Em nossas terras, o nome Exu vira desígnio do “povo de rua”, e, nos chamados exus de umbanda, toda masculinidade parece também permanecer exaltada, através das canções que louvam essas entidades do sexo e do corpo, suas mulheres conquistadas, seu poder de sedução, seu charme e assim por diante. Talvez, aqui para nós, o melhor e mais conhecido personagem para pensar tais questões genéricas seja Tranca Rua, o capitão das encruzilhadas e ordenança de Ogum, pois, como canta o ponto, “Seu Tranca Rua é uma beleza, eu nunca vi exu assim / Ele é madeira que não dá cupim”.

Suas manifestações, que incorporam toda a performance masculina do começo do século vinte, trazem o terno, a gravata, a cartola e a bengala como símbolo de poder fálico-econômico, mas tanto estas como mesmo suas alegorizações mais satânicas, com tridentes na mão e chifres, rabos ou outras partes de animais, já mostram a precariedade dessa masculinidade europeia quando pensada sob a desconstrução diaspórica. Aquele que usa o traje europeu e que diz que na encruza é doutor, é o mesmo que é esculpido e pintado como animalesco e diabólico (chamando atenção também à dualidade do diabo): negro e pobre, falando pretuguês, nessa paródia, ou melhor, nesse escracho da pompa do branco elegante e rico, Tranca Rua, doutô das encruza, abala radicalmente esse modelo branco masculino.

Ele é madeira que não dá cupim, com certeza, porquanto isso não se dê por causa de sua dureza ou sua nobreza; Tranca Rua é uma beleza pois sua madeira não é madeira de lei, mas sim a mais comum, a mais banal e, por isso, a mais flexível, aquela que, quando exu pisa no toco, pisa no galho, o galho balança, mas exu não cai, ô ganga. Esse toco de um galho só, vagabundo e precário, é aquele justamente que não dá cupim, mostrando seu valor frente à madeira de lei corroída pelo carrego colonial[10]. Do mesmo modo, quando vestido com o traje de doutor ou com a batina do padre cuja mancha de dendê fica aparente para todos, Tranca Rua perverte estas performances coloniais, mostrando que qualquer um pode encená-las e que, nelas, não há nobreza alguma.

Contudo, não esqueçamos, Tranca Rua é homem.
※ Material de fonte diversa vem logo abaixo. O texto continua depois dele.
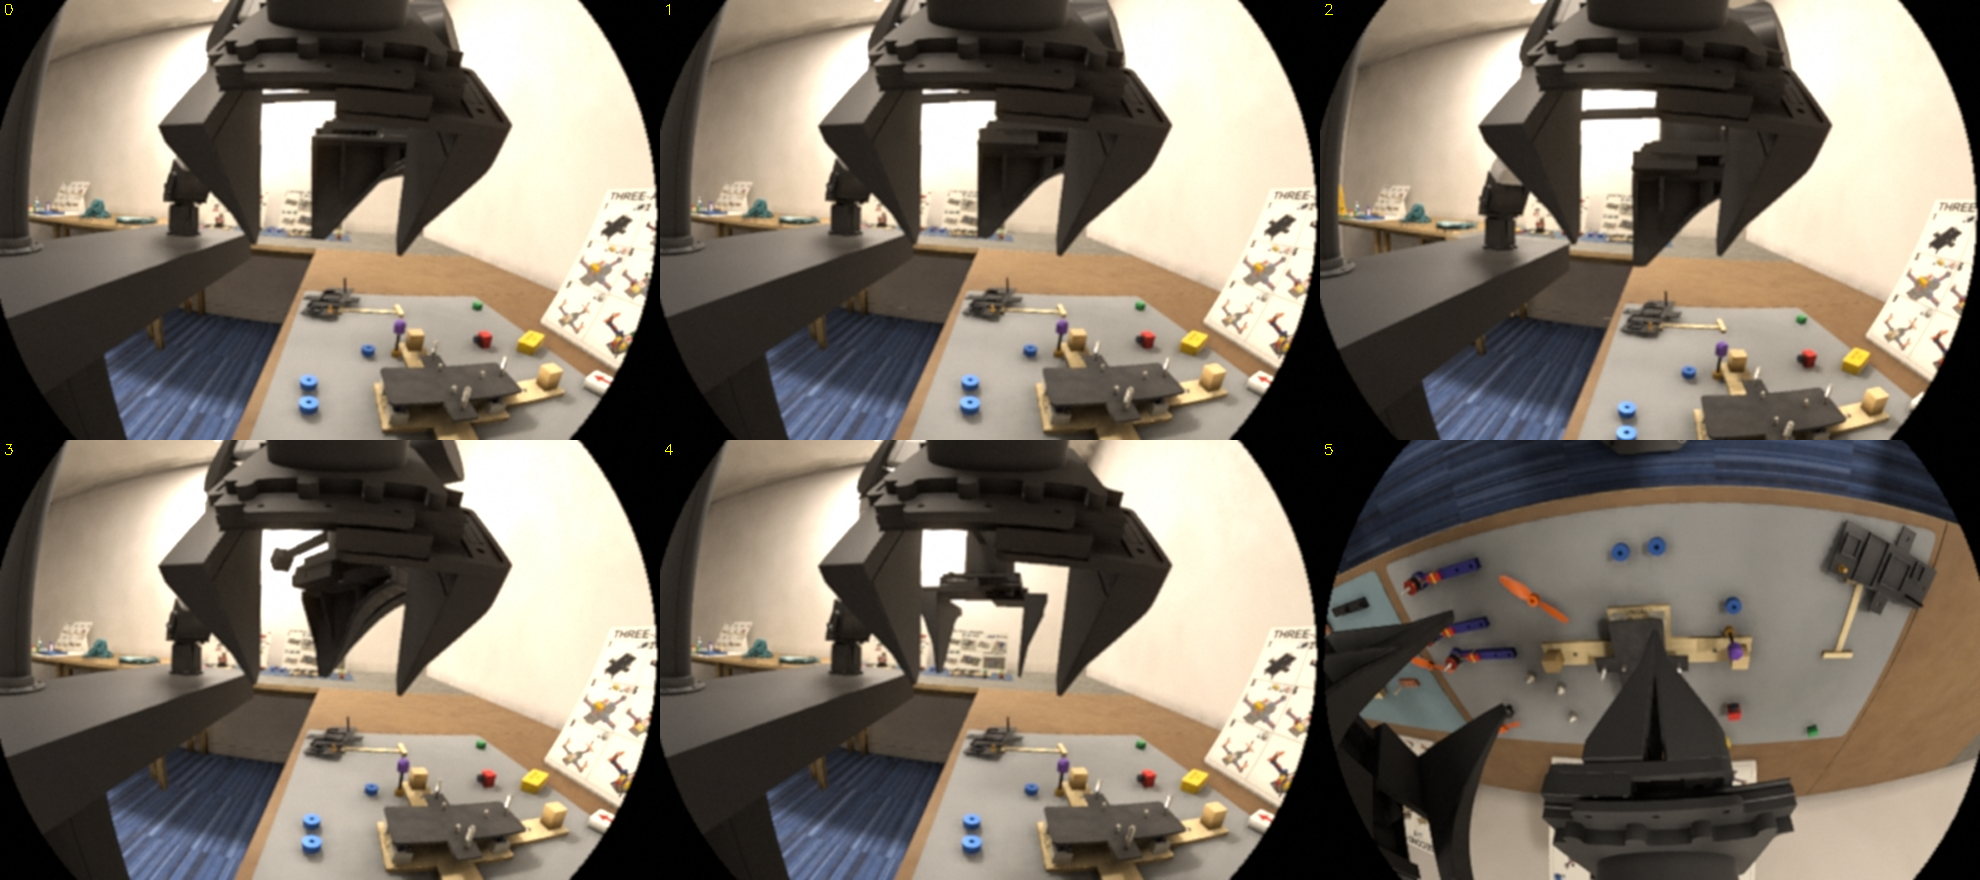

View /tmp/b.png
Mas, com uma masculinidade outra, escrachada e precária, ele debocha da retidão fálica em sua performance, como nos lembrando um ponto que eu adoro e que Rufino firma em sua Pedagogia: “Exu Tranca Rua é homem / promete pra não faltar / quatorze carros de lenha / pra cozinhar a gambá / A lenha já se acabou / e a gambá tá pra cozinhar”[11].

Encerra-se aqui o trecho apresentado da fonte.